Inspiration always returns

In the early aughts, I went to Australia to visit my sister, Jackie, who was having an adventure living and working down under. During our vacation, I mastered driving stick on the left side of the road, swam in a tea-tree-oil-infused river, and tried surfing for the first time.

In Byron Bay, an extremely beautiful and chill coastal town where perfect white-sand beaches bordered impossibly clear blue water, we signed up for a one-day surfing lesson.

It was a comedy of errors.

Our instructor, who was like an Aussie version of our Uncle Pete, nearly ran out of gas on the drive to the beach. Jackie’s friend Andrew got spiralling welts on his leg from an insane jellyfish sting, and I almost broke my nose when my surfboard cracked me in the face. Rookie mistake!

Despite the bumps, it was well worth it. After practicing the basics on dry land, we paddled out to put our raw technique into practice on the water. The first 20 or so tries, I fell off the board in every way imaginable: frontwards, backward, and sideways. But eventually, I caught a little wave, moved into position the way Aussie Uncle Pete had shown me, and got up on the board.

For a few blissful seconds, I rode that wave. I was surfing!

Sometimes, when all the forces align, writing feels like this; it’s like flying, just at a desk. This exhilarating creative flow state is one of the best feelings in life. And like all good things, including riding a wave, it doesn’t last forever.

Creative flow always feels extra hard to channel this time of year. I’m not alone in finding the grey, bleak days of late winter kind of a drag. Add the thorns and distractions of life—the exhaustion of the horrific news cycle, an overactive group text chat, a new job, grief, loss, love—can really pull a person away from the creative urge. Some days (weeks, months, years) it’s nowhere to be found.

As creative people with jobs and responsibilities, including writing for personal fulfilment or professional requirement, these distraction-filled times can be equal parts exhausting and fearful.

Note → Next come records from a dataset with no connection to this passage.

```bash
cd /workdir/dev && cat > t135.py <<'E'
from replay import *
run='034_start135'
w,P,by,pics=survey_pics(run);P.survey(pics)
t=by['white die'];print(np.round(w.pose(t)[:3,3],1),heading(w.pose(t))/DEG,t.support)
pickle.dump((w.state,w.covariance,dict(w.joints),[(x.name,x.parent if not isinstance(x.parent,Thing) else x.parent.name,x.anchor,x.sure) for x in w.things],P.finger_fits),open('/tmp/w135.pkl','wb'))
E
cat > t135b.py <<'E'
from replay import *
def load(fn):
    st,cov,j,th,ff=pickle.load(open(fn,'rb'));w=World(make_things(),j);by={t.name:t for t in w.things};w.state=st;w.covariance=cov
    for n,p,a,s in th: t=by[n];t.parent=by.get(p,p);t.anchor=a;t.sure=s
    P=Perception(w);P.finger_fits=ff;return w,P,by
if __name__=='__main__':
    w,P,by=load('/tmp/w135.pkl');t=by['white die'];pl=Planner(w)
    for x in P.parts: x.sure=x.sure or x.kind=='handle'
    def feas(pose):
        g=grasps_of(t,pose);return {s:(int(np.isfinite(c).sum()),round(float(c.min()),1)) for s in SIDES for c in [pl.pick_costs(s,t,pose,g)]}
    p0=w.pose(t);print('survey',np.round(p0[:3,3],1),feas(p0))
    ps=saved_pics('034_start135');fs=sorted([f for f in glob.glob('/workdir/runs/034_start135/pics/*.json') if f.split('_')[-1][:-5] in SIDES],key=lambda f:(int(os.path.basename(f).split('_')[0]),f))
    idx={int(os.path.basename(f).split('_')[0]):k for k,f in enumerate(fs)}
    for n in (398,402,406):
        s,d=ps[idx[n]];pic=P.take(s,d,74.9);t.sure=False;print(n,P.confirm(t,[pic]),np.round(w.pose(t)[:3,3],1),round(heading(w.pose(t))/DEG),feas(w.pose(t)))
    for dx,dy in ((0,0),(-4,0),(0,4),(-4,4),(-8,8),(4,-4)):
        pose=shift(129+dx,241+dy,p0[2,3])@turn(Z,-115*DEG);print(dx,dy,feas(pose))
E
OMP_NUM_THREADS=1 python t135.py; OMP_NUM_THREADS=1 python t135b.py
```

Working through a dry spell can feel like treading water: tiring and unproductive. Worse still is the worry that you’ll never get up on the board again, that your inspiration is gone for good, your well has run dry.

Ah, the well.

I’ll admit I don’t love this metaphor. It’s overused and inaccurate. Creativity never really disappears, but it definitely cycles. I prefer a more dynamic and personal metaphor: the sea, with its constant flux, depths, and ever-changing tides.

When the tide is high, and the ideas and words are flowing, I work. When the tide is out, and there’s nothing but a dry beach in front of me, I play! (Or at least stop reaching for my figurative surfboard).

Working Through The Ebbs.

Life is consistently inconsistent.

Just when we think we’ve got this, there’s a new twist or turn, and we’ve got to adapt and change. These jolts and shifts affect our creative energy. Some days, it’s just not there.

It’s not realistic to expect it to be “on” all the time. But our insane hustle culture makes it hard to prioritize rest and downtime, especially if we’re worried our best work’s behind us, that our creativity is gone for good.

In these times, which can be disheartening, remind yourself that it takes enormous amounts of energy not only to have an idea but to execute it!

If your inspiration is ebbing the least productive thing you can do is fight it or feel guilty.

Instead, use this low-tide time to rest and take stock. Do the quiet background work of writing, such as reading and talking to people who light you up. Investigate the flotsam and jetsom left by your last high tide, those scraps of ideas that might find a place in your next project or piece of writing.

Who knows? It might even lead to the tide returning sooner than you expected.

Go With the Flow.

The creative flow state is pure magic, as you lose track of time and space as you dive headfirst into your project.

As I mentioned above, though, it is also fleeting.

Flow is elusive. But you can create the conditions to invite the return of your next creative flood.

First, prioritize your process. Eliminate as many distractions as possible from your writing time and space. It has to be just you, floating alone, deep in the ocean of your thoughts, feelings and imagination.

Enact a gentle discipline. Even just 10 or 15 minutes of no-pressure writing a day can lure your muses back from vacation.

Inspiration is only a fragment of what goes into creating something amazing, just like surfing takes more than just a wave. You need a board, a lot of balance, and enough strength to swim out.

The more you practice your craft in uninspiring moments, the more prepared you’ll be to catch the next wave of inspiration.

Prioritize Play.

We can’t control the ocean. And we can’t control creativity’s natural ebbs.

When the tide goes out, and your ideas dry up, don’t panic.


Schedule a bit of time for fun every day.

This may be physical play, such as a bike ride, a tickle fight with your kids, or digging in the garden. It can be a board game or a puzzle. Crosswords are a personal favourite for me. It could be something cultural that fills your cup, like seeing a play or concert.

You do you.

Just remember that the definition of play is something that’s done for its own sake. Getting a fast weeknight dinner on the table is not play. Taking a Saturday afternoon to master a new recipe from a beloved cookbook for pleasure is.

This playtime can have social, emotional and physical benefits. And it can help draw the tide back in.